Brownhill had been founder and CEO of The Receivables Exchange, which The Wall Street Journal named as the world’s most innovative e-commerce company in 2010. Previously, Brownhill held executive positions at Citigroup and Lava Trading.

“Rather than doing what a lot of people do, which is invest a little, advise a little, we thought we’d be the first company to really institutionalize the process with bonafide 20+ year executives who have been operators, advisors, and/or investors,” Brownhill said. “Seven of our eight managing directors have founded a company and gone through the trials and tribulations of raising capital. Most of us have had to fund payroll out of pocket at some point in our careers. And we’ve all had successful exits.”

“We know what early entrepreneurs and the operators are going through,” Brownhill continued. “We bring institutional capital, institutional insights and operating overlay to small emerging companies in the fintech arena. Everything we do is around financial technology, and hopefully we see value in companies before any other institution gets involved. We invest with a pre-venture capital, pre-private equity perspective.”

SenaHill Investment Group met its 1,000th company last month. The investment group looks for who can be truly disruptive players, and gauges how much and how quickly they would be able to help a company succeed. SenaHill’s average investment is in the order of $250,000 to $500,000.

“We’re not always the largest check, but we like to think we’re the most important, because with our check comes us,” Brownhill said. “We make a very strong operating and executive overlay investment that we call business acceleration. We help with planning, the road-mapping, the technology, business direction, pricing and the overall opportunity. Then we help them execute and focus on revenue generation.”

Kicking tires and selecting who to move forward with isn’t easy, but as Brownhill noted, the hard work really begins post-investment, as the fledgling faces tough competition from established players including banks, brokers, exchanges, and fintech conglomerates.

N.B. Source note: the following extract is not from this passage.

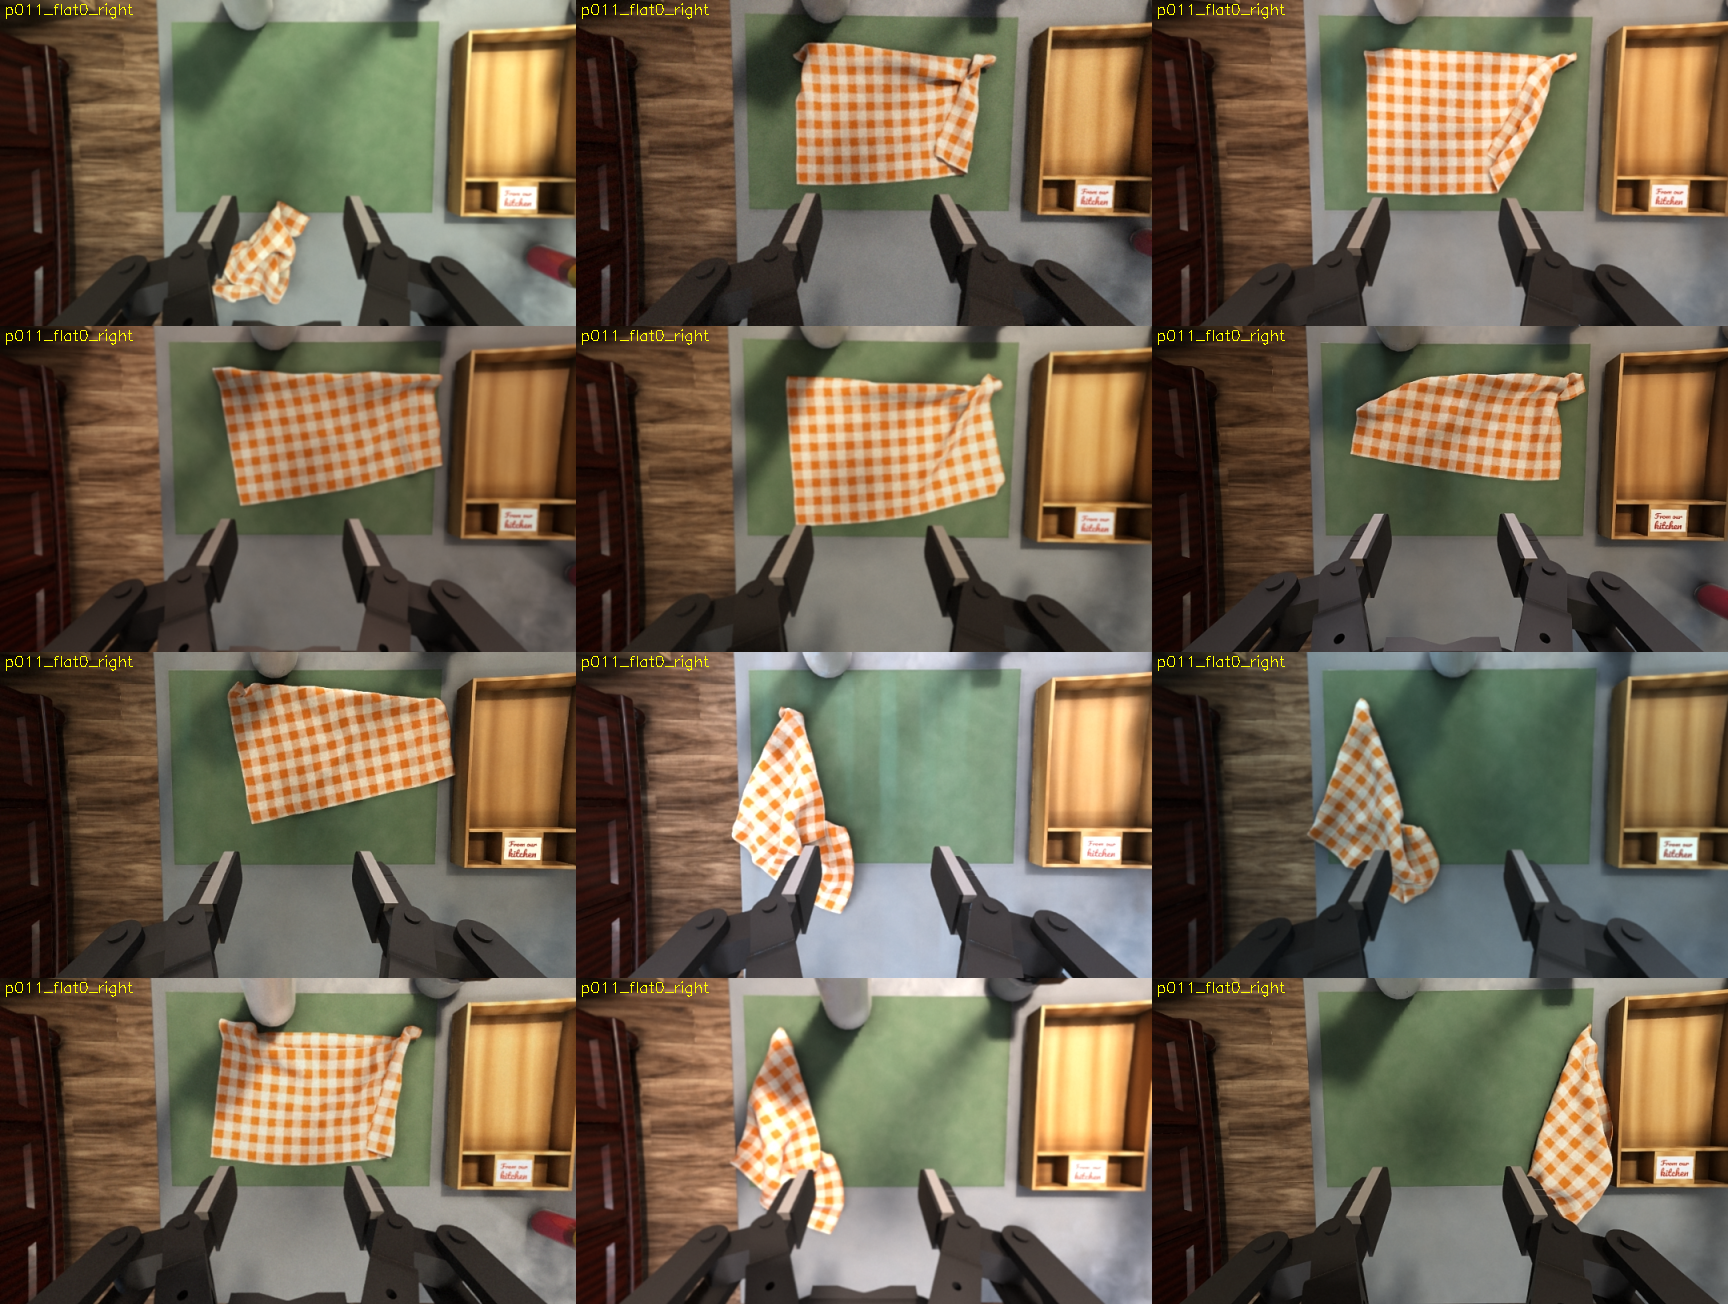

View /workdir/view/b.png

The fintech startups are “not necessarily structured and initially organized in a way where they can have their eyes and ears low to the ground,” Brownhill explained. “They trust us, and look to us as a guide and a filter, to help them understand what great things are out there specific to their business needs.”

“In the second phase, the growth phase, we bring our investment banking prowess to bear,” Brownhill said. “We partner with people from a growth capital standpoint, help them find the right financial and strategic investors and other co-investors and lead investors.”

SenaHill Advisors has participated in about 20 growth capital raises since its formation about a year ago, and the group recently announced its first fintech M&A transaction.

Ultimately, it’s the people behind the operation that will determine success for SenaHill. “If you scour the industry including larger investment banking groups and venture capital firms, you’d be hard-pressed to find a group of individuals like the team we have assembled,” DeSena said.